On KTT 581 there is a passage that is cast into the timing-side crankcase which connects the lower bevel chamber to the bottom of the crankcase. Here, rather than drill more holes in the structure, I have simply modified the K-163 Drain Plug with a 3/16” OD copper pipe silver soldered inside that will take oil from inside the chamber (at the same height as the scavenge hole on KTT 581) and which then connects with a modified B-38 crankcase drain plug to return the oil to the crankcase.

The last part, for now, was to modify the pump. I indicated earlier the opening that needs to be blocked and this was done by adding braze to the gap

and then carefully machining back to a cylinder.

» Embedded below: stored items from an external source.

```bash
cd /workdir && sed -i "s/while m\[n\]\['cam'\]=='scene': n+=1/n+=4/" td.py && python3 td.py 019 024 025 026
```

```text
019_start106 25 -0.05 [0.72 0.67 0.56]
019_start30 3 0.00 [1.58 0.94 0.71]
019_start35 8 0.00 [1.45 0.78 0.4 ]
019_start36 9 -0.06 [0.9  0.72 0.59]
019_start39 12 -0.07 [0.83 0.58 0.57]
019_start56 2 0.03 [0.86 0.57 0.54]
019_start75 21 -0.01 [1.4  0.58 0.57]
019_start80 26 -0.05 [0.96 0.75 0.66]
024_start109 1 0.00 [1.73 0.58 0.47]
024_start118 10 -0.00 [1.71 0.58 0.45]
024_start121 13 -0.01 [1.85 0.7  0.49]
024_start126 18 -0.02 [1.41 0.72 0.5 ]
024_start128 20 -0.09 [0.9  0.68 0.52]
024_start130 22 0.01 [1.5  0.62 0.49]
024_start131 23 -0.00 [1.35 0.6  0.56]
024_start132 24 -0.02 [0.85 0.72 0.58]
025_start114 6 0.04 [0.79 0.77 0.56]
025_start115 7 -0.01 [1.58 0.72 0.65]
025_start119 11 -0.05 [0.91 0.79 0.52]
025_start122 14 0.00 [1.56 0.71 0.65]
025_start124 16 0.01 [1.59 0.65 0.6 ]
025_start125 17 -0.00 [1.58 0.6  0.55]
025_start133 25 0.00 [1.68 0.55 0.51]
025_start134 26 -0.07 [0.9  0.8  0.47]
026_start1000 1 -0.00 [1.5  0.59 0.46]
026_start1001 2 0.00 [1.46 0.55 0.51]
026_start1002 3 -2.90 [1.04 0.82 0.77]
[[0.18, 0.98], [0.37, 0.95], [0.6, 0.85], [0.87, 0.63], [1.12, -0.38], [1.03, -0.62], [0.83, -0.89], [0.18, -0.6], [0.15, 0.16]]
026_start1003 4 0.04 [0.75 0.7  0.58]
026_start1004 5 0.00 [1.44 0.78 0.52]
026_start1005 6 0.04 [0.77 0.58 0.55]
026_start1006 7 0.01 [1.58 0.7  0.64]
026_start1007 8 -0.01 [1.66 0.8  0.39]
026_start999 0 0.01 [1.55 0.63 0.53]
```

to prevent the oil discharging into the lower bevel chamber.

 

…..And Finally….. While I was machining one of the pieces of aluminium on the milling machine there was muffled “pop” that appeared to come from the motor. Everything seemed fine and so I kept working until a few minutes later the machine lost power and I was forced to stop. The electric motor was so hot that I couldn’t touch it and, clearly, something was seriously wrong.

The next day, when the motor had cooled down, I found that the electrical junction box on the side of the motor looked like this inside.

It seems that the capacitor had exploded. I am not an “electrics” person but Google tells me that a capacitor can explode for any number of reasons – I have no idea which applies here.

Anyway, I ordered a new motor; this turned up the next day and was easily fitted.

As you can see, it’s made by Polestar – a Chinese manufacturer of electric vehicles. I fitted the last motor (the one that blew up) about 12 years ago so we’ll see how long this one lasts.